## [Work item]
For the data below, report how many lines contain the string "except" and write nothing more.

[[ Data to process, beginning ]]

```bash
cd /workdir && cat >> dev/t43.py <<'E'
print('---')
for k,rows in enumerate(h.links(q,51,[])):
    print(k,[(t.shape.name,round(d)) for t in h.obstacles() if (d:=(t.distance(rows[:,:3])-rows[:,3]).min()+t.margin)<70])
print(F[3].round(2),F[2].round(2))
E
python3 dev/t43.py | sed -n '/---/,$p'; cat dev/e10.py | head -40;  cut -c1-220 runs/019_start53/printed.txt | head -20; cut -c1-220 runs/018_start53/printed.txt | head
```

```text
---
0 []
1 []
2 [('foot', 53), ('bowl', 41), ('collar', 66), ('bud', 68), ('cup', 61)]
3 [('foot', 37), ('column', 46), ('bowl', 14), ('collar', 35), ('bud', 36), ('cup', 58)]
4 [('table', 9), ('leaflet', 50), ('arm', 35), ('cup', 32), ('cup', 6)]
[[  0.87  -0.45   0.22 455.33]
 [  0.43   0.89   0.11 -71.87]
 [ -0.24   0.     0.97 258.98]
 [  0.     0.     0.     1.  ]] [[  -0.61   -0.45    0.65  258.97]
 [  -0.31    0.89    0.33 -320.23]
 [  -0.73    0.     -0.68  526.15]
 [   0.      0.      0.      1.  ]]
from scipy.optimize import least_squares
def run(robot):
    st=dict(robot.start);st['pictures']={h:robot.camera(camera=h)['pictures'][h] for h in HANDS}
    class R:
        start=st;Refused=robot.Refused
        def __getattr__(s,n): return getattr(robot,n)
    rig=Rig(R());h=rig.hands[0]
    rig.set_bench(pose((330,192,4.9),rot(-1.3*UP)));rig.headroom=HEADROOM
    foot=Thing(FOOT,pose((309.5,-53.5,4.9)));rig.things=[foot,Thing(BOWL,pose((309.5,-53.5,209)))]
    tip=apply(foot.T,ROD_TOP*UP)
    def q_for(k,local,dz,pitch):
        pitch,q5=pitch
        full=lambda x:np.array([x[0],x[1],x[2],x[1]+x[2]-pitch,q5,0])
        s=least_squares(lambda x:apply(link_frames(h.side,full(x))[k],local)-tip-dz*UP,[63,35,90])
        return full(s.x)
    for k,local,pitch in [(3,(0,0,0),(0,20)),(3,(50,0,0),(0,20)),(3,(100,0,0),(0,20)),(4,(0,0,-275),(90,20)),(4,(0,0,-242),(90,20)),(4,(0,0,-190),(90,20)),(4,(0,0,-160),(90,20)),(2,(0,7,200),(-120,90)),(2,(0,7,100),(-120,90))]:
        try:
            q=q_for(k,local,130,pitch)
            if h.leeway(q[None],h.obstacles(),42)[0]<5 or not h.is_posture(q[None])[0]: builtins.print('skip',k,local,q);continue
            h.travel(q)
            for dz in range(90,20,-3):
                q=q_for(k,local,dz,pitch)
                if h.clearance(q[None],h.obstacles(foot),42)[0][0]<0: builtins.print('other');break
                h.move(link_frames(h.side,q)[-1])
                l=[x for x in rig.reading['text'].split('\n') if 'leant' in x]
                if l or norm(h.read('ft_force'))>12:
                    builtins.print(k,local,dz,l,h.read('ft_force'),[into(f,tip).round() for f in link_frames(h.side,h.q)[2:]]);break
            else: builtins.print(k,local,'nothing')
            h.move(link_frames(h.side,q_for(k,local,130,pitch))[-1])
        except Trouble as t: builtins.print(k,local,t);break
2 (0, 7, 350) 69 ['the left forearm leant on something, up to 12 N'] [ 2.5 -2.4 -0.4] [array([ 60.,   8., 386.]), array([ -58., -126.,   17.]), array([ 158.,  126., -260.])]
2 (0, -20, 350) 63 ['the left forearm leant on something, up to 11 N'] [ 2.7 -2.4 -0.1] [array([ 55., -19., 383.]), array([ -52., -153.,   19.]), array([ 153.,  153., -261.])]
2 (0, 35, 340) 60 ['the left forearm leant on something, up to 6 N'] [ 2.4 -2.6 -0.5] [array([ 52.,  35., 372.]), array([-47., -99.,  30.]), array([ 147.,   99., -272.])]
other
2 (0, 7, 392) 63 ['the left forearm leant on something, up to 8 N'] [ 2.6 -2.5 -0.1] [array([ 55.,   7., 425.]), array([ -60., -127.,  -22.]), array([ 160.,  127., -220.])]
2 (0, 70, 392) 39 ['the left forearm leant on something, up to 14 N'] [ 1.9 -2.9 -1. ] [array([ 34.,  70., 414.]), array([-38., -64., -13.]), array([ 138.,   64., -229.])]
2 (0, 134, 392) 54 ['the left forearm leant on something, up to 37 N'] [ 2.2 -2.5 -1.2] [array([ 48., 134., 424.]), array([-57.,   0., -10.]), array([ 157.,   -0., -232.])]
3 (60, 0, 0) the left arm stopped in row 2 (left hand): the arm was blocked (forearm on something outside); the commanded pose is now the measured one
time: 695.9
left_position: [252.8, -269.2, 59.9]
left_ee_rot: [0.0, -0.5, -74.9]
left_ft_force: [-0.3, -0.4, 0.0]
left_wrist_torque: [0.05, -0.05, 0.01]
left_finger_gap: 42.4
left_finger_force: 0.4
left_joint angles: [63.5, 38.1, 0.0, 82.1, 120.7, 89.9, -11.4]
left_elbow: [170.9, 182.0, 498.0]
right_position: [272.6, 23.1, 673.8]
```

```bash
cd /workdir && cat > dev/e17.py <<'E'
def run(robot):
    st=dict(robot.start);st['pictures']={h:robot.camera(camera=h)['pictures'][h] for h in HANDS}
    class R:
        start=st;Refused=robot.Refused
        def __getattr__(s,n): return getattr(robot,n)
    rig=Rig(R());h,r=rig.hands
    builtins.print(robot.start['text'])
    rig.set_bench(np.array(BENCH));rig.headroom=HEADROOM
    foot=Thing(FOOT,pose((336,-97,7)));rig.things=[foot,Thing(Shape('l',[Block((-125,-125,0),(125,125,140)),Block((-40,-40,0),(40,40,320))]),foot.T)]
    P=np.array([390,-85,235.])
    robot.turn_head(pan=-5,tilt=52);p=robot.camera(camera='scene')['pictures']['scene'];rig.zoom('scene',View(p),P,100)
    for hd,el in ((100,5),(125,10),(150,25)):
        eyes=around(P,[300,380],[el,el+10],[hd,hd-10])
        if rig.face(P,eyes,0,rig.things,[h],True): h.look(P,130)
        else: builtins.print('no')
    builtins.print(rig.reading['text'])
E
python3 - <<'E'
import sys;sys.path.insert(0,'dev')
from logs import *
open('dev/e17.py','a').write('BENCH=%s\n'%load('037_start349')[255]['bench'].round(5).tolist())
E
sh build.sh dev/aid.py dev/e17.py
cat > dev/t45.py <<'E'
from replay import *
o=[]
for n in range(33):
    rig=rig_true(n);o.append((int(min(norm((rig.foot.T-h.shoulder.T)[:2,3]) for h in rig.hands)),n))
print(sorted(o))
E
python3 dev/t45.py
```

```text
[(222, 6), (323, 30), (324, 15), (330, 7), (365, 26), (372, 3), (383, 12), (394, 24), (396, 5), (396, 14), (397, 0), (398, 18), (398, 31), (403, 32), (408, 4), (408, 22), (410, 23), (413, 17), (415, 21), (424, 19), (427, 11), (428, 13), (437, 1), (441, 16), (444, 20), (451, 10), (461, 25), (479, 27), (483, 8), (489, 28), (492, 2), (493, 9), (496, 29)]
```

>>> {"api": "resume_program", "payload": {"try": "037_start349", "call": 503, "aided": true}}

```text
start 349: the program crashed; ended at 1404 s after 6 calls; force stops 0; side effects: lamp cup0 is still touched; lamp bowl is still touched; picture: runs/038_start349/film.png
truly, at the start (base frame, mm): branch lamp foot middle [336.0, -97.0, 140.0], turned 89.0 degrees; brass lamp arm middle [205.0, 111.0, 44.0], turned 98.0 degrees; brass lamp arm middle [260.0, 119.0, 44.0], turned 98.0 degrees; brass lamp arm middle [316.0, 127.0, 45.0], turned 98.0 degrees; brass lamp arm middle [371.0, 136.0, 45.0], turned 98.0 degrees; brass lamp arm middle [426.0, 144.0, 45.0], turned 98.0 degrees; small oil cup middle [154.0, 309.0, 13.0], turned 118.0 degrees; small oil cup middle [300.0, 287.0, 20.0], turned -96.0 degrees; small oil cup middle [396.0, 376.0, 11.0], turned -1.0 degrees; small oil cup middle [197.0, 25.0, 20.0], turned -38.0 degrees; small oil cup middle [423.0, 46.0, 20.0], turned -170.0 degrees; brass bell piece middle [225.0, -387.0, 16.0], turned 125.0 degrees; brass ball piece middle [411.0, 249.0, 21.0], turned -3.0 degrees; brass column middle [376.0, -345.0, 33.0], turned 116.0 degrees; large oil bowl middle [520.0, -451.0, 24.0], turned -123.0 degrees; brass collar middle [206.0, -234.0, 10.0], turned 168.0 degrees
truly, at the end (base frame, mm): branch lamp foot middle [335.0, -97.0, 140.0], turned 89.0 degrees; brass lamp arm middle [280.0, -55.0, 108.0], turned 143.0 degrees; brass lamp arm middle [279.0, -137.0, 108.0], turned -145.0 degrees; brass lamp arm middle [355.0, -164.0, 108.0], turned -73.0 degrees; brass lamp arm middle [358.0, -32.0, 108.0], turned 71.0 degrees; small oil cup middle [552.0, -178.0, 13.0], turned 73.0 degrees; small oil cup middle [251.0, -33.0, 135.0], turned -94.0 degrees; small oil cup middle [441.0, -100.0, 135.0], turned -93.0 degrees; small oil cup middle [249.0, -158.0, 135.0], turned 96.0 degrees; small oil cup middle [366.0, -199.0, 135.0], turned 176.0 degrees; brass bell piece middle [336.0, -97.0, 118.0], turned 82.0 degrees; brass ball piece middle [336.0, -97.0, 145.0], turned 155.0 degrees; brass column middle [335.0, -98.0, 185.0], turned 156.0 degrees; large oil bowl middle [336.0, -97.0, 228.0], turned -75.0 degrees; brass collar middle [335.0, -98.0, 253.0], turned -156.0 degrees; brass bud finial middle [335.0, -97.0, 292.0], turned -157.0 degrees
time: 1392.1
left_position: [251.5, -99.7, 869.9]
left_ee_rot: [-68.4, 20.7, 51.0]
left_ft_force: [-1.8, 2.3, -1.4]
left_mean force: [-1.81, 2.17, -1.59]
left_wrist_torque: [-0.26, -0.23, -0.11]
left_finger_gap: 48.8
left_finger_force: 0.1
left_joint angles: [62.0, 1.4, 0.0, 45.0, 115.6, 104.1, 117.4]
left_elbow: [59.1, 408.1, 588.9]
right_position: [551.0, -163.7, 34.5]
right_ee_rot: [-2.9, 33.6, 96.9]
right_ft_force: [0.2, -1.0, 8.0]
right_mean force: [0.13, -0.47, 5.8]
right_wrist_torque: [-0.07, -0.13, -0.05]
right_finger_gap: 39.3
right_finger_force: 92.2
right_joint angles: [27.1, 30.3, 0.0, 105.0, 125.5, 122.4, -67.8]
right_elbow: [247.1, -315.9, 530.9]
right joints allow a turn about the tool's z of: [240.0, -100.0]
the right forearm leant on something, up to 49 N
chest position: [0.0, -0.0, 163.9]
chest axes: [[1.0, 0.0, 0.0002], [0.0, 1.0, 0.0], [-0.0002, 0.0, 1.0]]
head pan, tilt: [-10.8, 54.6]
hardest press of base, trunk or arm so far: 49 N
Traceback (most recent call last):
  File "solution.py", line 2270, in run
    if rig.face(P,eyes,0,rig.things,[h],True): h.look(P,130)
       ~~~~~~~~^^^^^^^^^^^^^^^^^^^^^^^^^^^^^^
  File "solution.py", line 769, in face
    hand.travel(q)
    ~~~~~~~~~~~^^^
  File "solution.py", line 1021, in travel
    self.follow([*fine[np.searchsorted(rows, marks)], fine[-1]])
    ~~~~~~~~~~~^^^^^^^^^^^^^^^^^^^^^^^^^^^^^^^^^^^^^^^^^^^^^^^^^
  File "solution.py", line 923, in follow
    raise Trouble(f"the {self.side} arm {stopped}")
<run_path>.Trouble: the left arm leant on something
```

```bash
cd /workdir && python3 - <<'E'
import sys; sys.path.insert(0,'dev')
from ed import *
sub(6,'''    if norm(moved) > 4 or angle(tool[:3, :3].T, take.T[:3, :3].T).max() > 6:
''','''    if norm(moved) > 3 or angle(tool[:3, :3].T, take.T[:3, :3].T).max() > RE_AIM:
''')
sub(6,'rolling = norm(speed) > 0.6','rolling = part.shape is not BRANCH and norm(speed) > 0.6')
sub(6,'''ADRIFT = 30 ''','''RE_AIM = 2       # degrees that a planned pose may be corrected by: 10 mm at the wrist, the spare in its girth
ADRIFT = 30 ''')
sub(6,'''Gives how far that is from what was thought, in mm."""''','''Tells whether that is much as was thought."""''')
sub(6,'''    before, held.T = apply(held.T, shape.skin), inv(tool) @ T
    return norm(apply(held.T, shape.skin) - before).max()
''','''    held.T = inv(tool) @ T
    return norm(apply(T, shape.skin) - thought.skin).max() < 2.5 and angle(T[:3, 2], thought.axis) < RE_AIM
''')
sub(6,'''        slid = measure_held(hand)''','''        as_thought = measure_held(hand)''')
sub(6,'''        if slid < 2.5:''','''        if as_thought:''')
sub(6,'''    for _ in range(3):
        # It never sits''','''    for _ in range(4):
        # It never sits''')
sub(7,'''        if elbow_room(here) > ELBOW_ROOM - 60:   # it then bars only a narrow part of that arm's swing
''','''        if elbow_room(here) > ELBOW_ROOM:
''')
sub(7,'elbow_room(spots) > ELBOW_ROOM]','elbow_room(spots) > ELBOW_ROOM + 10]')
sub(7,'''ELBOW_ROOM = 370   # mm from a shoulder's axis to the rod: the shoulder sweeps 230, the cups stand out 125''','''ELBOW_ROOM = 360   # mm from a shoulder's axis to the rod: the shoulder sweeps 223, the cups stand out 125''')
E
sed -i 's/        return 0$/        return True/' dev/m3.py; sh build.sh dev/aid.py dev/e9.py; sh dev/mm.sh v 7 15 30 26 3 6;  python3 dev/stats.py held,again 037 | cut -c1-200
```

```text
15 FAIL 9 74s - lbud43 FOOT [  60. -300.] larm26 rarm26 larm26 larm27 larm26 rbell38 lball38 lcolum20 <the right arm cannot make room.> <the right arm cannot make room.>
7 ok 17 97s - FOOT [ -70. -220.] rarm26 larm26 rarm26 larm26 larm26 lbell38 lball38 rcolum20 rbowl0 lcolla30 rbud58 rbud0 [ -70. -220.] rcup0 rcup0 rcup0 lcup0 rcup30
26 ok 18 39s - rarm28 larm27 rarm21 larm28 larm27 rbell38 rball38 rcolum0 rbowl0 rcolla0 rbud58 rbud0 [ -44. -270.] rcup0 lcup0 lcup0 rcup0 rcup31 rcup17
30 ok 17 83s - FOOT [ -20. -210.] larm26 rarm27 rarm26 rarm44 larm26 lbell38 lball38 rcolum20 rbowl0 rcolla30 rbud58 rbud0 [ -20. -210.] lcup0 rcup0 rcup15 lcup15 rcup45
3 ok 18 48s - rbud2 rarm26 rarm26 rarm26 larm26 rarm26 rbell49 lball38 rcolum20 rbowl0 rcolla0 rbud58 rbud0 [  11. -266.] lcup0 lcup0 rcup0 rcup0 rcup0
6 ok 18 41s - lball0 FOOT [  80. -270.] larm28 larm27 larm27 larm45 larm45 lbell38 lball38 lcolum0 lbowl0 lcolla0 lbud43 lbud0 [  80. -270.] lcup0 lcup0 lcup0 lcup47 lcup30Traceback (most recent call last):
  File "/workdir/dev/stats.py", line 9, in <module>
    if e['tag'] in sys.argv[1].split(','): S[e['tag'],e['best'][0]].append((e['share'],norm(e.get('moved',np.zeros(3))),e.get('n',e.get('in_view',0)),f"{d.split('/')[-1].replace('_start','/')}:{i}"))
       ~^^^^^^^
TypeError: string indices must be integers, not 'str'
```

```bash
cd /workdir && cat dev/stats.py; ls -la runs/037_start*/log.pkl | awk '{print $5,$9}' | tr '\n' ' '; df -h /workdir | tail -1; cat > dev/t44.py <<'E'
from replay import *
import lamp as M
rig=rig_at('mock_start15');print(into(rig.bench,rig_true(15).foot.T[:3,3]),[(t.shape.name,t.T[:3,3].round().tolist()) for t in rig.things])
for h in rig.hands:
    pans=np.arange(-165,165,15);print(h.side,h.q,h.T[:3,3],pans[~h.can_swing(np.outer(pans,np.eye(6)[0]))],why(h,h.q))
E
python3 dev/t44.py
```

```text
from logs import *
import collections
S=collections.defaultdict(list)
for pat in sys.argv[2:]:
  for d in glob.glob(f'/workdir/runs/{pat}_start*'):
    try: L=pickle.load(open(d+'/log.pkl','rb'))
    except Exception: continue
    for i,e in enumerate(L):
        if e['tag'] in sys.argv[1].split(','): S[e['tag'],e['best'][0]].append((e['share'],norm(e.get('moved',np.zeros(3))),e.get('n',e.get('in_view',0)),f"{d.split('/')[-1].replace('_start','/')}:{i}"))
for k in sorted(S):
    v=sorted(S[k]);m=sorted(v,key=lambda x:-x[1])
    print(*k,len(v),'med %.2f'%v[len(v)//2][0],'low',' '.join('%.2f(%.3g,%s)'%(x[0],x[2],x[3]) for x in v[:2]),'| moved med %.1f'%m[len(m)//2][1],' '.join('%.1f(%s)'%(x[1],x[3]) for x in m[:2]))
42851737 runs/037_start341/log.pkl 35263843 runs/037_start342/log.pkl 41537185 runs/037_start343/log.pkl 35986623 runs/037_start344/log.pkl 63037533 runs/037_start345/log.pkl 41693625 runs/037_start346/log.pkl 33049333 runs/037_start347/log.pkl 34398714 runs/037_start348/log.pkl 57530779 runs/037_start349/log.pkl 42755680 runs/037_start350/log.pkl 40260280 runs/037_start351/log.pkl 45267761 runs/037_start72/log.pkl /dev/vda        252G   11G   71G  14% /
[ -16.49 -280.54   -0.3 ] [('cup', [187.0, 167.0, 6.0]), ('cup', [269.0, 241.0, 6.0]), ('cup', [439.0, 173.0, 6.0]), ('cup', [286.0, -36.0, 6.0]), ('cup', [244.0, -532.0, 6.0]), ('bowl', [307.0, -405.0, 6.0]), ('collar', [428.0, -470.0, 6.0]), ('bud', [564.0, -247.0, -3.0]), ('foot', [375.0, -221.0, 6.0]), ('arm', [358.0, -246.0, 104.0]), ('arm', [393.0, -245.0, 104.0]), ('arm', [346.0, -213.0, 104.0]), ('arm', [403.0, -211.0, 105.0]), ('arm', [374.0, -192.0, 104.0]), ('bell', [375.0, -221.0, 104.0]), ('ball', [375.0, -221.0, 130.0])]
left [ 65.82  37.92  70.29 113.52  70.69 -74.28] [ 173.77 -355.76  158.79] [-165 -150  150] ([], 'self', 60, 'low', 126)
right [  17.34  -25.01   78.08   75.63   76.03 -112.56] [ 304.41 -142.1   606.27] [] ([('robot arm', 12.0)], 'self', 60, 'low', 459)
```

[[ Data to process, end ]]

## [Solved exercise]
2